Protagonista de Tchia vestida com pinturas tradicionais olha o por do sol
Reprodução: Awaceb e Kepler Interactive

Vejo uma potência enorme nos ensinamentos que esses jogos e, sobretudo, Tchia podem trazer para nós e nossa autopercepção enquanto país periférico que ainda joga muito videogame, apesar das dificuldades materiais de acesso. O nosso cenário periférico aquele capaz de produzir essa perspectiva de design pouco ortodoxa no mainstream dos jogos indie estrangeiros — sobretudo aqueles que vêm para nós através dos meios mais institucionais de divulgação.


Sinto que o ponto de diálogo que me fez amar e convencer outras pessoas a jogar Tchia é justamente o fato dele, mesmo sendo um jogo feito em estúdio estrangeiro e publicado dentro da “institucionalidade” da distribuição de lojas virtuais e consoles, apresentar essa característica que tão facilmente relacionei com a produção brasileira dos anos 2000 — baseada na adaptação, tradução, modificação, pirataria e patchs de jogos estrangeiros às nossas realidades locais. O caminho percorrido por Tchia é, de certa forma, bastante semelhante.


Utilizando-se de verbos, conceitos e sistemas “roubados” e modificados de outros jogos, pensa e aglutina essas influências mediadas pelo mundo e cultura da Nova Caledônia. De certo modo, a experiência da mecânica de possuir a alma de objetos, animais e criaturas, utilizá-los para “quebrar” a progressão do jogo, chegar onde não se deveria chegar, é a forma como Tchia se percebe também enquanto videogame e como seus desenvolvedores leem suas influências.

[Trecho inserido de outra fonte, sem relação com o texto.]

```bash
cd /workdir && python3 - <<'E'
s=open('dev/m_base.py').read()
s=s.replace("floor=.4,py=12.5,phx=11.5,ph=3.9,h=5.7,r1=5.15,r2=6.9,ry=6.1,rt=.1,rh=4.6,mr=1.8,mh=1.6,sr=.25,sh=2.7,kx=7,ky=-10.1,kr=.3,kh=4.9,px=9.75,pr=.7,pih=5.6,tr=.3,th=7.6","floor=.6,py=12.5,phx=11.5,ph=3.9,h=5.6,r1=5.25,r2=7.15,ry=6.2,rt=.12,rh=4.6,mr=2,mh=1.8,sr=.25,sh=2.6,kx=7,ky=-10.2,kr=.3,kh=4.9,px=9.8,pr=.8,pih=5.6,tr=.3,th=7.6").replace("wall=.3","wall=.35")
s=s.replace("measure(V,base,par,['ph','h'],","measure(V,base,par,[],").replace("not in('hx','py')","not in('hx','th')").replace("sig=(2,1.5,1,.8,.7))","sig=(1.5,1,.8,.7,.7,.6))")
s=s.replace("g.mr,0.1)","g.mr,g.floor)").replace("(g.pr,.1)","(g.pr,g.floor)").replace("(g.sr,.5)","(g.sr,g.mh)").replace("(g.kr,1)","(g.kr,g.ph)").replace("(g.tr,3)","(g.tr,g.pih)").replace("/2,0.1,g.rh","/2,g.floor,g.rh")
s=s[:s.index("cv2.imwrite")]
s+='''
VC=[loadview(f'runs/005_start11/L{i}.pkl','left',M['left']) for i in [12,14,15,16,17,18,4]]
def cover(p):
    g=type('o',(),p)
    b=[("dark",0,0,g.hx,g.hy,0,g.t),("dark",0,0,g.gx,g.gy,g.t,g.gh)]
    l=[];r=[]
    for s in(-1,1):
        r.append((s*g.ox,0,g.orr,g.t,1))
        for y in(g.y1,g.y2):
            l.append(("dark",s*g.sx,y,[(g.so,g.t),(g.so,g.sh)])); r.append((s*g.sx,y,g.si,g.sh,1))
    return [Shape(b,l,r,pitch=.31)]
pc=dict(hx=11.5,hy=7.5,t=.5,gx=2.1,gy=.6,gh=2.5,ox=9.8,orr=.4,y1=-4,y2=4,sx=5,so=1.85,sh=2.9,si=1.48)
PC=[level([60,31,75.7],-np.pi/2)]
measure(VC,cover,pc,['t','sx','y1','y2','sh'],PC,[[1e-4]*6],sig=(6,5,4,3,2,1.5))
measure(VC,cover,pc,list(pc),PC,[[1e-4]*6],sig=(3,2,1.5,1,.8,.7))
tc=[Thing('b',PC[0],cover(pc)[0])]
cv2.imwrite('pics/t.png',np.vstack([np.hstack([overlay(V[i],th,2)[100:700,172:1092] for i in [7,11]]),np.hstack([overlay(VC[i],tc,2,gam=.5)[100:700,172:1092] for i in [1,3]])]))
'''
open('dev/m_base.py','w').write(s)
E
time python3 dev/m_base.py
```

É o ponto fundamental que une narrativas místicas e religiosas locais, contos populares, conversas de infância sobre GTA e a vontade de criar e experimentar com jogos de mundo aberto.


Como disse no meu texto de melhores jogos de 2023, novamente ao comparar Tchia com produções independentes para mobile populares em nossa periferia: Quando percebemos que dizemos muito mais sobre nós com um jogo de vaquejada do Ceará ou um simulador de batalha de pipa, Tchia e sua polissemia de mecânicas e de influências passa a transmitir muitos outros significados, mais próximos e mais reconhecíveis a nós no Brasil.


Para além da hiperfixação em inovação, imersão e conteúdo que permeia o vocabulário “gamer” e das grandes produções estrangeiras, as pessoas que trabalharam em Tchia estabelecem um jogo que opera numa lógica paralela a esta. Uma possibilidade diferente de unir influências do indie mainstream e estabelecer conversas com formas de pensar jogos mais periféricas e “marginais” àquelas da cartilha do game design.


Ainda que a Nova Caledônia esteja a mais de 14 mil quilômetros de distância do Brasil, me sinto próximo das ilhas e das cidades de Tchia. Talvez pelas mesmas razões que tanto fez meu bairro querer simular San Andreas.